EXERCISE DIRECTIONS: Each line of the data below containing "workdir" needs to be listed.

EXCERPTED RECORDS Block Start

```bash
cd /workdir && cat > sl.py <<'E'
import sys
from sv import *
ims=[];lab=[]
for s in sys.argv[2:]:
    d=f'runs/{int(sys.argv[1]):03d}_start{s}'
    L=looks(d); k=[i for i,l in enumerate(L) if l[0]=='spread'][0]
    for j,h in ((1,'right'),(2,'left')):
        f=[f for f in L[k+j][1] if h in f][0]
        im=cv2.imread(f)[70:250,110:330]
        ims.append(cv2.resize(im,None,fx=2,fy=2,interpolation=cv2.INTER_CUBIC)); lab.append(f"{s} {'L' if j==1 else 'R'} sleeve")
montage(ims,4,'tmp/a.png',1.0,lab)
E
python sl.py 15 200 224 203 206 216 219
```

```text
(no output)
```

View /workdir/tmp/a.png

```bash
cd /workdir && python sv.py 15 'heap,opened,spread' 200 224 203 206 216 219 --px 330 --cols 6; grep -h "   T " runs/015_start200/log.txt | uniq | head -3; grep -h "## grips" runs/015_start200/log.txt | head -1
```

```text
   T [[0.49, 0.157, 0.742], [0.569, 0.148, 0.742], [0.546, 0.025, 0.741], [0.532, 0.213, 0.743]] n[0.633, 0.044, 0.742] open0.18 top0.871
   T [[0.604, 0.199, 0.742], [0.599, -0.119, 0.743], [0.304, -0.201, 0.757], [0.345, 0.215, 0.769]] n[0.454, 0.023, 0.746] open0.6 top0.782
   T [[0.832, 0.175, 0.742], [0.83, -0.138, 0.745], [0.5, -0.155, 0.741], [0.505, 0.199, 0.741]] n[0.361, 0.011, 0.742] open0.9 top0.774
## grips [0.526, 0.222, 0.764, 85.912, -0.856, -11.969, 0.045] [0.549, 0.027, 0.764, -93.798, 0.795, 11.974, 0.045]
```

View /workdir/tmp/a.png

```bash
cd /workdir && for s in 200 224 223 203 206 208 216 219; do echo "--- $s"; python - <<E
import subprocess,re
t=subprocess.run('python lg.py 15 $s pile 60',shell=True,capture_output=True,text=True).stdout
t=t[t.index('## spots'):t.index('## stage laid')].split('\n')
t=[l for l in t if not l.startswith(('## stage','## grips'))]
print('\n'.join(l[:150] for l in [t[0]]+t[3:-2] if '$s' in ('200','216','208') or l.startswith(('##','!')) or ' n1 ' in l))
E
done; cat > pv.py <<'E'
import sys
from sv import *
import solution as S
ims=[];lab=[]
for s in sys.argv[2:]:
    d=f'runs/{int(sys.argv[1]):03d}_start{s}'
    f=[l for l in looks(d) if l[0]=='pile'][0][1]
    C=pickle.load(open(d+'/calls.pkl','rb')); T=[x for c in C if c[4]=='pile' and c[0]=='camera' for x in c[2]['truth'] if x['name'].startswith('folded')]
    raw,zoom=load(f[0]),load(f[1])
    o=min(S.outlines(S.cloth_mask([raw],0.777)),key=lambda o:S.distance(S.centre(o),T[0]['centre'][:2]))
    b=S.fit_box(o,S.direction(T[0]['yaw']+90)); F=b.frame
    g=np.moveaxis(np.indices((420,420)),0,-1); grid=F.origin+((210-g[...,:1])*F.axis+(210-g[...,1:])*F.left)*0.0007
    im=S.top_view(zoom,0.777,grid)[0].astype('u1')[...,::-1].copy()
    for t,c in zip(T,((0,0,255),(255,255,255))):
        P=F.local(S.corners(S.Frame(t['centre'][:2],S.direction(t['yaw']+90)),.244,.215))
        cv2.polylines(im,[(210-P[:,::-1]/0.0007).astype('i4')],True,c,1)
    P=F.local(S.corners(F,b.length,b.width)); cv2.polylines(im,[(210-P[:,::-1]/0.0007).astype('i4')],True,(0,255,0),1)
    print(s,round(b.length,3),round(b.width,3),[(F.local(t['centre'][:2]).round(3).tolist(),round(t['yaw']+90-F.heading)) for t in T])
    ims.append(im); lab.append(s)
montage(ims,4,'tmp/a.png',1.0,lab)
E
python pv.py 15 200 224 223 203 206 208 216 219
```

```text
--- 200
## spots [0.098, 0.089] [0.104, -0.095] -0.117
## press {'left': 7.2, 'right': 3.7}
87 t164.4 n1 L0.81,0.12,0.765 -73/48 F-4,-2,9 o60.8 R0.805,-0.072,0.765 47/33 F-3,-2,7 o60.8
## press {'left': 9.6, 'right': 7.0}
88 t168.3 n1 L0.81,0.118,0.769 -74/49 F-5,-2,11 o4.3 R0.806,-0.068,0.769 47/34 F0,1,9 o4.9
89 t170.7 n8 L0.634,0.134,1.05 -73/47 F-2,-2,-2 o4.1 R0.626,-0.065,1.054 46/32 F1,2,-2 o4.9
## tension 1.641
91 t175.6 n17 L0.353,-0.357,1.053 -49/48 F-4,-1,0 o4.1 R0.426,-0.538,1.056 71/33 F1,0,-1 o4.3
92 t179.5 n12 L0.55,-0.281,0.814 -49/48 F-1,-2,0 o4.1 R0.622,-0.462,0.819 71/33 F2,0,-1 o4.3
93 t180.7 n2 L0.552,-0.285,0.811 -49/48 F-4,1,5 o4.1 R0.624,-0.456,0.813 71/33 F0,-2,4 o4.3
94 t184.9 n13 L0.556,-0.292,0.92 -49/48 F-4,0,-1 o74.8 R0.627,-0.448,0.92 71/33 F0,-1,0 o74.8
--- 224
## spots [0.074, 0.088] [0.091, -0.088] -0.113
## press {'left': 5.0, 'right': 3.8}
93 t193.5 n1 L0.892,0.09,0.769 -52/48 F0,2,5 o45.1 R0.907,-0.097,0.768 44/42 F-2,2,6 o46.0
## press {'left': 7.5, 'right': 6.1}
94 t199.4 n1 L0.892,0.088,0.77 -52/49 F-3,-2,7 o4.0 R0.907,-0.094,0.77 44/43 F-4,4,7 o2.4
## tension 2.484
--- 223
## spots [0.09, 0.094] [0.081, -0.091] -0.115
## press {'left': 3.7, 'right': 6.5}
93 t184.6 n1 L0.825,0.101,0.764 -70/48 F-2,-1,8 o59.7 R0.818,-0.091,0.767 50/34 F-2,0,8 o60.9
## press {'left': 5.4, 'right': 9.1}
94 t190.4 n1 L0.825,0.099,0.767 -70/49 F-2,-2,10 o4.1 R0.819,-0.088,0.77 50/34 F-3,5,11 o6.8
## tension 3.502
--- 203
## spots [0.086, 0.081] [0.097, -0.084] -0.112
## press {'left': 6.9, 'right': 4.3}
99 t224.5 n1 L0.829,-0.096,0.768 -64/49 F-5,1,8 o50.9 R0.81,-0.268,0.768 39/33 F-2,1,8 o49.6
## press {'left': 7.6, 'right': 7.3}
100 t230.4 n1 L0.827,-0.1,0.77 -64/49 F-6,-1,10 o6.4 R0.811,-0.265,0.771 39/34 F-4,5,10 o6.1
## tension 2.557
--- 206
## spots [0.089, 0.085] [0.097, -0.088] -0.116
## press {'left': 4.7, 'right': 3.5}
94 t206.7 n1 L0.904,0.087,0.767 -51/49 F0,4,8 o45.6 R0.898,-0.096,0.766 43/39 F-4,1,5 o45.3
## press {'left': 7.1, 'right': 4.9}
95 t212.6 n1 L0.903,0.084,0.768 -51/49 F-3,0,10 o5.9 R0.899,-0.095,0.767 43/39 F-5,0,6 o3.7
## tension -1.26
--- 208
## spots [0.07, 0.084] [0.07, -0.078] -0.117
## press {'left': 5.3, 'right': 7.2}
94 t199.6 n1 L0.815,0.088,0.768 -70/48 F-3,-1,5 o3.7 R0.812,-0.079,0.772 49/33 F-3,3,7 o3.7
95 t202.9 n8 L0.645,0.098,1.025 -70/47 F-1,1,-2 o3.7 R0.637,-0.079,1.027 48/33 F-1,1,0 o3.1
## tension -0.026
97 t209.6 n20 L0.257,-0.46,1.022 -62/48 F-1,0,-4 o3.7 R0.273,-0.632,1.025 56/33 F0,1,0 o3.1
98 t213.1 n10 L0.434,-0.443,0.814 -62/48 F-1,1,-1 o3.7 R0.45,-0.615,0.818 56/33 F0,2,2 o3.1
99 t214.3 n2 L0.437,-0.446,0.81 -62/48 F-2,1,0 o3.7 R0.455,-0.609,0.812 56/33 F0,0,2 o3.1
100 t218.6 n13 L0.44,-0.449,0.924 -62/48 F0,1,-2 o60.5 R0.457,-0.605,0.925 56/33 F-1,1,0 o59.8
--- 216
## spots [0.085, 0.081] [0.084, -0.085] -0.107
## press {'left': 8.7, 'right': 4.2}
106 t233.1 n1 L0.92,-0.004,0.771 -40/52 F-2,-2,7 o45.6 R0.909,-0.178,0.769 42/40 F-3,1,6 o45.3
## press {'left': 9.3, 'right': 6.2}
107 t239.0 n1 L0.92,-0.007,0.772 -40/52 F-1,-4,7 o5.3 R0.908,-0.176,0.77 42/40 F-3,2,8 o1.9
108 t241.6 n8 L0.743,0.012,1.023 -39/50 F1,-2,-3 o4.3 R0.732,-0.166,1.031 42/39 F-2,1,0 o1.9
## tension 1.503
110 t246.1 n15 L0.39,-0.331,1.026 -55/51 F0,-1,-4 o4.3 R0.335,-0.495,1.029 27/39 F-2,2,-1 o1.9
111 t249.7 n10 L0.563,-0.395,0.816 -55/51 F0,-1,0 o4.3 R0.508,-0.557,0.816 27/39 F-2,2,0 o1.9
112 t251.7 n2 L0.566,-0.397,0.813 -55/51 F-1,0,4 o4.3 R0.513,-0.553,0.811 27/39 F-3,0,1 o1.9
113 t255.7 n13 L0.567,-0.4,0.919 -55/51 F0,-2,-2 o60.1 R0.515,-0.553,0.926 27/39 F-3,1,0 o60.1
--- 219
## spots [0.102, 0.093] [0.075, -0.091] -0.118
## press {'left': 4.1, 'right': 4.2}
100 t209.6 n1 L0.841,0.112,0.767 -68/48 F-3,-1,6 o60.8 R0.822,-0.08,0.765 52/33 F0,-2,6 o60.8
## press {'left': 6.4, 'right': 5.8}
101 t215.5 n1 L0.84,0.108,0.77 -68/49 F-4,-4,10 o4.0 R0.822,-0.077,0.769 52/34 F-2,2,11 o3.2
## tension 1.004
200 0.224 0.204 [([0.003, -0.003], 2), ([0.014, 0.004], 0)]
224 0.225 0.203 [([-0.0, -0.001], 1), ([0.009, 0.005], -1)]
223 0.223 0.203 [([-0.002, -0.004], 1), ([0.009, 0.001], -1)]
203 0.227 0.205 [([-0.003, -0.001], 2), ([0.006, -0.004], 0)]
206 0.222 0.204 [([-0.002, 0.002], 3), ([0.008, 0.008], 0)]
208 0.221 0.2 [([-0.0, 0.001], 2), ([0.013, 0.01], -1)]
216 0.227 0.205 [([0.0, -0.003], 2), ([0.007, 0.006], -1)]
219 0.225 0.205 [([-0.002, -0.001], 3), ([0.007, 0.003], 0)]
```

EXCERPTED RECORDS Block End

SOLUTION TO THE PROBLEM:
cd /workdir && cat > sl.py <<'E'
View /workdir/tmp/a.png
cd /workdir && python sv.py 15 'heap,opened,spread' 200 224 203 206 216 219 --px 330 --cols 6; grep -h "   T " runs/015_start200/log.txt | uniq | head -3; grep -h "## grips" runs/015_start200/log.txt | head -1
View /workdir/tmp/a.png
cd /workdir && for s in 200 224 223 203 206 208 216 219; do echo "--- $s"; python - <<E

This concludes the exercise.